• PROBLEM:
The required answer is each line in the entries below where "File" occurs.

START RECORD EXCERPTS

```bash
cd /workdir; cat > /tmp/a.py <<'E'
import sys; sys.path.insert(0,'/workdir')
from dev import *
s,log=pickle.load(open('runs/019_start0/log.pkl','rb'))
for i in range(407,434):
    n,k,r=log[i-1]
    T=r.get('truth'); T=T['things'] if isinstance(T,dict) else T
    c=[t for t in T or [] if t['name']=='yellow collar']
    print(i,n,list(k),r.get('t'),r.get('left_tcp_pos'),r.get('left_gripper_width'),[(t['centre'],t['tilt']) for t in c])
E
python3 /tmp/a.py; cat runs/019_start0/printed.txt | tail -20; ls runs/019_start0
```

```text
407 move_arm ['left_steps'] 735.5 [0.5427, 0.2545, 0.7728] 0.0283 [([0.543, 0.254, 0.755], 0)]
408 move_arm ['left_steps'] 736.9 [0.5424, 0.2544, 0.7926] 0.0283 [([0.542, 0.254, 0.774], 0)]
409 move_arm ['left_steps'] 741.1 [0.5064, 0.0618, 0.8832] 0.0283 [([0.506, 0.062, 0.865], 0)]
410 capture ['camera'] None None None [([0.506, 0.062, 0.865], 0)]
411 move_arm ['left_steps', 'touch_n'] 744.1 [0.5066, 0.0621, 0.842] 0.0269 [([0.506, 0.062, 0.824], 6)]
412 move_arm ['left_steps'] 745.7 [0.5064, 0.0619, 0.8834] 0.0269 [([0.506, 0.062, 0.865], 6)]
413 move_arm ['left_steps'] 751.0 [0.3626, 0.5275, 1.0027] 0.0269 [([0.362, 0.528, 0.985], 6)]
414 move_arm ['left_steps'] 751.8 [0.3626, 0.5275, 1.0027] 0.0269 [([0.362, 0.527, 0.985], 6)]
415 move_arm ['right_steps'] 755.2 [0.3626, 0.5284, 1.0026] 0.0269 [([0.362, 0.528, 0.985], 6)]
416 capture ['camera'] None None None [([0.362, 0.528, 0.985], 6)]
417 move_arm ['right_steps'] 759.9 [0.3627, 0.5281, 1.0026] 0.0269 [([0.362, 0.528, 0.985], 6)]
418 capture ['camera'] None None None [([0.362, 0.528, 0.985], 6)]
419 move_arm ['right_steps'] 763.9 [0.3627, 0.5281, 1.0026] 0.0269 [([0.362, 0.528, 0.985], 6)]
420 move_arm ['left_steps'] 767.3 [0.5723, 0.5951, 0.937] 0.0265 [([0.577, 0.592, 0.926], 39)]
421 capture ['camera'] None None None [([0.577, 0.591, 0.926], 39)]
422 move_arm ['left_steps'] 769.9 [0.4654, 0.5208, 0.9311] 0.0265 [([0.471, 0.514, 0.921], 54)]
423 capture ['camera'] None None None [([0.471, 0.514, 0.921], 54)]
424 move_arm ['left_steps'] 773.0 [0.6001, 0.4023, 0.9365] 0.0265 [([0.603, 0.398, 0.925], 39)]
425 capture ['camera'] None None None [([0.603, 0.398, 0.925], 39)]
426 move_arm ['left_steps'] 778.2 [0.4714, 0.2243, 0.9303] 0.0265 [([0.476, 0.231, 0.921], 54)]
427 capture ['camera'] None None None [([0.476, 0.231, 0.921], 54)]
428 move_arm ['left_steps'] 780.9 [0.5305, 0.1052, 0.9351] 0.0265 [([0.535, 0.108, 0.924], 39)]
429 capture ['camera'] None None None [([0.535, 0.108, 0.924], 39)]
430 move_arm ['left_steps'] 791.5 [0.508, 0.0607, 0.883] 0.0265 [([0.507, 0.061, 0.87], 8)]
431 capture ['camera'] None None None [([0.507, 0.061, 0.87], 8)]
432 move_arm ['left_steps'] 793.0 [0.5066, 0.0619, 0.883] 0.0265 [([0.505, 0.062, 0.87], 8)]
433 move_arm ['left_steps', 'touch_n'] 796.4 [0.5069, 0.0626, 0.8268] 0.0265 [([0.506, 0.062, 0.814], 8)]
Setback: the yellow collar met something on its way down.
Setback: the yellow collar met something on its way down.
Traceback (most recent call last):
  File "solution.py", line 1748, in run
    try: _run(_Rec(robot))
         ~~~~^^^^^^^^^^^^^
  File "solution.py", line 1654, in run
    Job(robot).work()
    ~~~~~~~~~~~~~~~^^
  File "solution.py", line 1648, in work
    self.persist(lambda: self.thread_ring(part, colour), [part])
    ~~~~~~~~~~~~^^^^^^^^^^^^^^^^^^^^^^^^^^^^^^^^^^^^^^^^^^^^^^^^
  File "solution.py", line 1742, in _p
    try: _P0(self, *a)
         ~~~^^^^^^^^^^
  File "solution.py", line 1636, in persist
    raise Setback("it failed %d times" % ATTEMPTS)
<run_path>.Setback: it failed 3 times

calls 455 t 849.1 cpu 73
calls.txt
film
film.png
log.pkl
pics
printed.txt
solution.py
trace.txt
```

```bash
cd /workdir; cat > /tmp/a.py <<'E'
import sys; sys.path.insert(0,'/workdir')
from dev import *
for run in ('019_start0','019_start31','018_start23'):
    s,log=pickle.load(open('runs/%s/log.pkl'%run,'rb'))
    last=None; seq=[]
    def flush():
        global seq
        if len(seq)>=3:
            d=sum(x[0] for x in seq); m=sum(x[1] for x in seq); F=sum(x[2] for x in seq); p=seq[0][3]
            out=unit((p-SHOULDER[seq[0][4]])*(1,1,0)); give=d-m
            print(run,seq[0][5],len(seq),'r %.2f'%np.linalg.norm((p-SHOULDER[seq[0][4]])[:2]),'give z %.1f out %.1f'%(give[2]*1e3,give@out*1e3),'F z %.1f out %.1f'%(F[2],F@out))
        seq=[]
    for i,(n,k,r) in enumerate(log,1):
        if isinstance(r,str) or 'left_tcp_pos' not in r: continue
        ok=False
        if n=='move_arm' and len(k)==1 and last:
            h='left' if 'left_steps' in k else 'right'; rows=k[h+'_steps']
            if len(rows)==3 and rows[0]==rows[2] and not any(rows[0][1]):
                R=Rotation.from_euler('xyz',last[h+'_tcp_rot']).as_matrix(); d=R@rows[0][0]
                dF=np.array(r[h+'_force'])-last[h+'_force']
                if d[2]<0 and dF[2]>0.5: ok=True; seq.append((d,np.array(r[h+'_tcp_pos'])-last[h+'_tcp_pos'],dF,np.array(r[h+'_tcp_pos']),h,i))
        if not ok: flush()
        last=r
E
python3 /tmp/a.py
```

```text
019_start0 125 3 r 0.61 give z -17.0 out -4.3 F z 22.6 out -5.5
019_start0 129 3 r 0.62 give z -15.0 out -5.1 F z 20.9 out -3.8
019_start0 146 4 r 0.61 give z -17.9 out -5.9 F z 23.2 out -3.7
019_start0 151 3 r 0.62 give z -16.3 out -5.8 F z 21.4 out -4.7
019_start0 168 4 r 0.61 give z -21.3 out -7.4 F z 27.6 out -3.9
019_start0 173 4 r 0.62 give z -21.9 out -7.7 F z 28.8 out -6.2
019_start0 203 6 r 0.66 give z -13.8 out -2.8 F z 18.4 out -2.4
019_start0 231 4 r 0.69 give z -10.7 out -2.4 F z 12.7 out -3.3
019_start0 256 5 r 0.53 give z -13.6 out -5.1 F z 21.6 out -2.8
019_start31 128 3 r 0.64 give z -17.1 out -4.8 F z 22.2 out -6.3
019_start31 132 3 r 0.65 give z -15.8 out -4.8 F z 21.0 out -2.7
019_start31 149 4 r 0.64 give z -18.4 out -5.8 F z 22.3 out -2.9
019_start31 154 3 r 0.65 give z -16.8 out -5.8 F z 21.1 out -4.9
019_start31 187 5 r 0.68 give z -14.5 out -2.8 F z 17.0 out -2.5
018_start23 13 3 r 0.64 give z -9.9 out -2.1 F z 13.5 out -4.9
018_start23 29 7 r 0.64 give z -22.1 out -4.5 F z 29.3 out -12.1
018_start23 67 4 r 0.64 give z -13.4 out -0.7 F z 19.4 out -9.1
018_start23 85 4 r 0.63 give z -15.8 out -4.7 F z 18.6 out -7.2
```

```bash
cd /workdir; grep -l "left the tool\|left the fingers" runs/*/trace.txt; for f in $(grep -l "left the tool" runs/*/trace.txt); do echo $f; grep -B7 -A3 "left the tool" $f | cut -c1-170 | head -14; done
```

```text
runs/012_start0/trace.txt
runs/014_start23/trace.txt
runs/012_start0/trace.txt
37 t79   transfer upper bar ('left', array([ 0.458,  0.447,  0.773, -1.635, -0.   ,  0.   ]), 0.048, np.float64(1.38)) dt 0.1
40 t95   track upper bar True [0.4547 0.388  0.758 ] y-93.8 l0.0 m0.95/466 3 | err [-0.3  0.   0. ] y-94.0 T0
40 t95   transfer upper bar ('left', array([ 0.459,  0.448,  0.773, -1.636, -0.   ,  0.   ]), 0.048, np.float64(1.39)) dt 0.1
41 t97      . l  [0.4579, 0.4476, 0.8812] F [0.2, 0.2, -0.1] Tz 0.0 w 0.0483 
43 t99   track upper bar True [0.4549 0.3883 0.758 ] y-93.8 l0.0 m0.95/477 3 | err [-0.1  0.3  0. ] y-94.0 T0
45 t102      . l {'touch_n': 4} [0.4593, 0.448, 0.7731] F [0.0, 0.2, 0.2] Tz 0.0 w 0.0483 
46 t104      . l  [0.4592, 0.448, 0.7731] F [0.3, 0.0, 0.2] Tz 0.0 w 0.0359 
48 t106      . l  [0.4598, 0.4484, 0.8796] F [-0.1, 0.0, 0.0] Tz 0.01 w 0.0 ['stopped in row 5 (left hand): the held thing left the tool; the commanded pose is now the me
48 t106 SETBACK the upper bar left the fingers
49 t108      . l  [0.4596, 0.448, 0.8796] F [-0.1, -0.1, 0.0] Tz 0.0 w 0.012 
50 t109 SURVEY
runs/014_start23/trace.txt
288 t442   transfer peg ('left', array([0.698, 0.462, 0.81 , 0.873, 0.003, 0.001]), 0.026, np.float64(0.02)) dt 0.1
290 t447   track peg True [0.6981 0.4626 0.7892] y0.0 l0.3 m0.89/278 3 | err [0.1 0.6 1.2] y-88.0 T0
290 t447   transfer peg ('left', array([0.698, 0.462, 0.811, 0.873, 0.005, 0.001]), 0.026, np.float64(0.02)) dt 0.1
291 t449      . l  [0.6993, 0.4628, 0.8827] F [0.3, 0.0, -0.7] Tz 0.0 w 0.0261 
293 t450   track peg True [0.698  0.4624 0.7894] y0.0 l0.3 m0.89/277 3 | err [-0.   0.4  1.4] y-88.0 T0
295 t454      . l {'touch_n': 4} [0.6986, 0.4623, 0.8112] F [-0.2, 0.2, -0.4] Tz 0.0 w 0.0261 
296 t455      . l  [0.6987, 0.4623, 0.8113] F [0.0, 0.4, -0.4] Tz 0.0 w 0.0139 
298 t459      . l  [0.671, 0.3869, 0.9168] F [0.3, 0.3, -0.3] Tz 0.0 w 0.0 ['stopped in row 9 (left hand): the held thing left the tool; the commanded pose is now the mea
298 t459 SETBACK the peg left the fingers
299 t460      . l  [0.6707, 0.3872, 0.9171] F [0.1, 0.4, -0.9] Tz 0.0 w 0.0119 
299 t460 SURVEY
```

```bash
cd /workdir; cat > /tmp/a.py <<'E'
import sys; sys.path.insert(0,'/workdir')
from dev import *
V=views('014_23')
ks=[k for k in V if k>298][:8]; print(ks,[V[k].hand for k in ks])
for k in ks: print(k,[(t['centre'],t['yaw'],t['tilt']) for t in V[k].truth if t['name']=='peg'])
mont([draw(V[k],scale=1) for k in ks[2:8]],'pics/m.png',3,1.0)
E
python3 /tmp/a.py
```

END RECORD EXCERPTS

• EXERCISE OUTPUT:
  File "solution.py", line 1748, in run
  File "solution.py", line 1654, in run
  File "solution.py", line 1648, in work
  File "solution.py", line 1742, in _p
  File "solution.py", line 1636, in persist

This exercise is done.